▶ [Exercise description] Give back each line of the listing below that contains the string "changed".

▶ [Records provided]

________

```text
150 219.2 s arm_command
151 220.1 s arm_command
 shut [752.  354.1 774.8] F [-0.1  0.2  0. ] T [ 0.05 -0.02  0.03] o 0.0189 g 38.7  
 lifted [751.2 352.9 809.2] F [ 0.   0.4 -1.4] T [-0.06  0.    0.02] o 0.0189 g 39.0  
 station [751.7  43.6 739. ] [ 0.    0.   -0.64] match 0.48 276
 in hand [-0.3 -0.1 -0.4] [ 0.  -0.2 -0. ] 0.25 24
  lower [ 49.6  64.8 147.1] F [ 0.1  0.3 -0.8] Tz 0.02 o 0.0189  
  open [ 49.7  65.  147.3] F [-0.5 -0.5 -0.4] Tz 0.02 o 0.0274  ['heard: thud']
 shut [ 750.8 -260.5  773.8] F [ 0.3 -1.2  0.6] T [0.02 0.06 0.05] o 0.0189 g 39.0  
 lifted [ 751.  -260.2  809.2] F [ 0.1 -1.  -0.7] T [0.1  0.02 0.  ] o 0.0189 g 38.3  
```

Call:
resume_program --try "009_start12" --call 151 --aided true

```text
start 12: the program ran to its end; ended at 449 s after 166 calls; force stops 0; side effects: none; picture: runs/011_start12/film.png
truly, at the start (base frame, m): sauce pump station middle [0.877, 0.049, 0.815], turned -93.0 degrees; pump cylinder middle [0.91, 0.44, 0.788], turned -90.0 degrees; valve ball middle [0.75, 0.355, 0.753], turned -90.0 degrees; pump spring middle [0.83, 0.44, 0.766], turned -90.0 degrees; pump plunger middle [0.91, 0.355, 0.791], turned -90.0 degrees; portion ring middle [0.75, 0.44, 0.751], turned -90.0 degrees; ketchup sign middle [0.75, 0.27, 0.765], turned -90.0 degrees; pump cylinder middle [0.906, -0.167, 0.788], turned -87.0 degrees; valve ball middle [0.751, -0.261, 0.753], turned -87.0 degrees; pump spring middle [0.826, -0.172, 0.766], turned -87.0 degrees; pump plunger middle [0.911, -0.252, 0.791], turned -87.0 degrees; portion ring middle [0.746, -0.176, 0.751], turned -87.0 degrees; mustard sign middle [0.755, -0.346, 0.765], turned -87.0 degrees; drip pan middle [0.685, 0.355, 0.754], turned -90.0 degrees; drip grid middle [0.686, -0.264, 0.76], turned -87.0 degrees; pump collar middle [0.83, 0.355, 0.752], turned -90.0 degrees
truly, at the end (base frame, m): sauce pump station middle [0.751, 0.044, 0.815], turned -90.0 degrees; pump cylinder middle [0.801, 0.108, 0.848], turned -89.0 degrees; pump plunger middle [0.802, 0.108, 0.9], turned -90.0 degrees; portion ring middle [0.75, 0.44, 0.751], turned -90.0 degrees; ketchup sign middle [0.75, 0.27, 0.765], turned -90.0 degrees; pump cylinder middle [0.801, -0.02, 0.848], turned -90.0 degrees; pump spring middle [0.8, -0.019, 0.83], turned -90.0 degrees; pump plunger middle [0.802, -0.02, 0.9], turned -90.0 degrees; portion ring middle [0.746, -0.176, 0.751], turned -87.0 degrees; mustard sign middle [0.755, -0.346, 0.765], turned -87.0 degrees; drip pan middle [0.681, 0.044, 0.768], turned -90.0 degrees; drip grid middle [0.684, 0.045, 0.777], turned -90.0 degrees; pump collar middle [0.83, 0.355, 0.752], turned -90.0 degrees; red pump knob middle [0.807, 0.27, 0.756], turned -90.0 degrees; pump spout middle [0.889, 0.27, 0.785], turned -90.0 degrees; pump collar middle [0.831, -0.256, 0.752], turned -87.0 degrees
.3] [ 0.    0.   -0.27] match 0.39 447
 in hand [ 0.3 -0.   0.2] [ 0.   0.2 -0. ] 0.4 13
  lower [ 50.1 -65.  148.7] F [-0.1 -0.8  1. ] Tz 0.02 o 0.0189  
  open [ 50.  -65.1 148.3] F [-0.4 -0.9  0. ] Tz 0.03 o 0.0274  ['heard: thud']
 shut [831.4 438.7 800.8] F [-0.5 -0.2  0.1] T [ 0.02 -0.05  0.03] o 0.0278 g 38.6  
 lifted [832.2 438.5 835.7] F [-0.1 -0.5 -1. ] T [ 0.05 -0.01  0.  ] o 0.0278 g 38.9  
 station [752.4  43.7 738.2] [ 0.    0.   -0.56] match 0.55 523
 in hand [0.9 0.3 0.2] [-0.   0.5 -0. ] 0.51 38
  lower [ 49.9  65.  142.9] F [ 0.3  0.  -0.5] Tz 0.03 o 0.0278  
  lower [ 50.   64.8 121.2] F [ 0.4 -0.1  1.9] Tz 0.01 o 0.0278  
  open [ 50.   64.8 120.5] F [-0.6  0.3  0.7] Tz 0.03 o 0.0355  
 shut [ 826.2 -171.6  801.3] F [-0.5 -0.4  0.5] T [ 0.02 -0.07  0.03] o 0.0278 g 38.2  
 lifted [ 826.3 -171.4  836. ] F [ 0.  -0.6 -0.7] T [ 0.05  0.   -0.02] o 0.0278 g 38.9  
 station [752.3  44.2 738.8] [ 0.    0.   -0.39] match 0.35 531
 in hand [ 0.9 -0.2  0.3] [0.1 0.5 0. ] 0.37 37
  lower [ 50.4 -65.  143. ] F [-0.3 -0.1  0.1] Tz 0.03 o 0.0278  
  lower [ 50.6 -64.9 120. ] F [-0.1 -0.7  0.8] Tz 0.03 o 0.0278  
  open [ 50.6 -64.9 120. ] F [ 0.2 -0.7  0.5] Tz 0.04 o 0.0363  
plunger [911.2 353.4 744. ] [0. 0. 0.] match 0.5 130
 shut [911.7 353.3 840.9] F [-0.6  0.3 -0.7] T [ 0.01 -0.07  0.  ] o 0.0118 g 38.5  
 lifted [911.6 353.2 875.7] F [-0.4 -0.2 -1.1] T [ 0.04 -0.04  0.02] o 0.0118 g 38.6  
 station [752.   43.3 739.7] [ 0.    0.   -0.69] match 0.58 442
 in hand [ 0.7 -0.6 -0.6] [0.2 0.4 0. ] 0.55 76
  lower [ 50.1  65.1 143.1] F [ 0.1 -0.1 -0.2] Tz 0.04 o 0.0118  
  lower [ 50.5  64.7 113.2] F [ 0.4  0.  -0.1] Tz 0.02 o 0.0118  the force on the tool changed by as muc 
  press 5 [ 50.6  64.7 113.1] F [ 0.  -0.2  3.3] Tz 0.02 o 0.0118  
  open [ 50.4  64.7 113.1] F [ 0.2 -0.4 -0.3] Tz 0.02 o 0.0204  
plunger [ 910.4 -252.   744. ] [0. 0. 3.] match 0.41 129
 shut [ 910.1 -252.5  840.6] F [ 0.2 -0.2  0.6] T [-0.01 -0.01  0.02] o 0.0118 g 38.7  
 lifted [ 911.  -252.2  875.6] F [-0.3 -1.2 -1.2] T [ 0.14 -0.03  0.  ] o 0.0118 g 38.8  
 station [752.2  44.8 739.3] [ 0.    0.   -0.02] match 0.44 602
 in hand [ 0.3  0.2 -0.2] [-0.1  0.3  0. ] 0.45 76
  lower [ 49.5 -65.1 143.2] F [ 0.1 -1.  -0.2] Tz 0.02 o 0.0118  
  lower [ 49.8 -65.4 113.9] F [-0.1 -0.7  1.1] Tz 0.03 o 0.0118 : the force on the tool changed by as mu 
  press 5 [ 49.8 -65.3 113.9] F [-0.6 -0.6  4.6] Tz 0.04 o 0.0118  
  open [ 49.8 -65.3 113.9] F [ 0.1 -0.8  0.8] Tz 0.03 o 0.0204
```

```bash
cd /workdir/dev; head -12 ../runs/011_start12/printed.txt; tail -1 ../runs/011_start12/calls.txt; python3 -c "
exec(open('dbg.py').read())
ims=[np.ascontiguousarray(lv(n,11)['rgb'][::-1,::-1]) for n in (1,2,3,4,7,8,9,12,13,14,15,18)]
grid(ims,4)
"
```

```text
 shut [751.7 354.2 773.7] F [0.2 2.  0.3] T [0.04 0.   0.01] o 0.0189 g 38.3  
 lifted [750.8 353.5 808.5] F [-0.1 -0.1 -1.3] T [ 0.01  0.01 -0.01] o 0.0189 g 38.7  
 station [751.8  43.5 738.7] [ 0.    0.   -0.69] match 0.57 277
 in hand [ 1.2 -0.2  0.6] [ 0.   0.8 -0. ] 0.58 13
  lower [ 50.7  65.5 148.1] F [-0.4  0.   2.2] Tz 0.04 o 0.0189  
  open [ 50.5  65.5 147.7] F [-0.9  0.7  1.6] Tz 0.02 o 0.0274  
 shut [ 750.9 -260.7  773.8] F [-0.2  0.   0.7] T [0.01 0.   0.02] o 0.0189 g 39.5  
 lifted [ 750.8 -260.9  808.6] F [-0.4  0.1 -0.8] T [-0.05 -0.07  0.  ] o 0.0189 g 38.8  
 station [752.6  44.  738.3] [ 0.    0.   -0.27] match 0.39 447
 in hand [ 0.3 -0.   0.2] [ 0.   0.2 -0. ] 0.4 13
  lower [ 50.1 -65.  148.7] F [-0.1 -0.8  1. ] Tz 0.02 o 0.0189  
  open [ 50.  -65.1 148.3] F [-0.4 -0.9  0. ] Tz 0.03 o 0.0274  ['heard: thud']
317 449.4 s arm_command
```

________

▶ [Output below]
  lower [ 50.5  64.7 113.2] F [ 0.4  0.  -0.1] Tz 0.02 o 0.0118  the force on the tool changed by as muc 
  lower [ 49.8 -65.4 113.9] F [-0.1 -0.7  1.1] Tz 0.03 o 0.0118 : the force on the tool changed by as mu 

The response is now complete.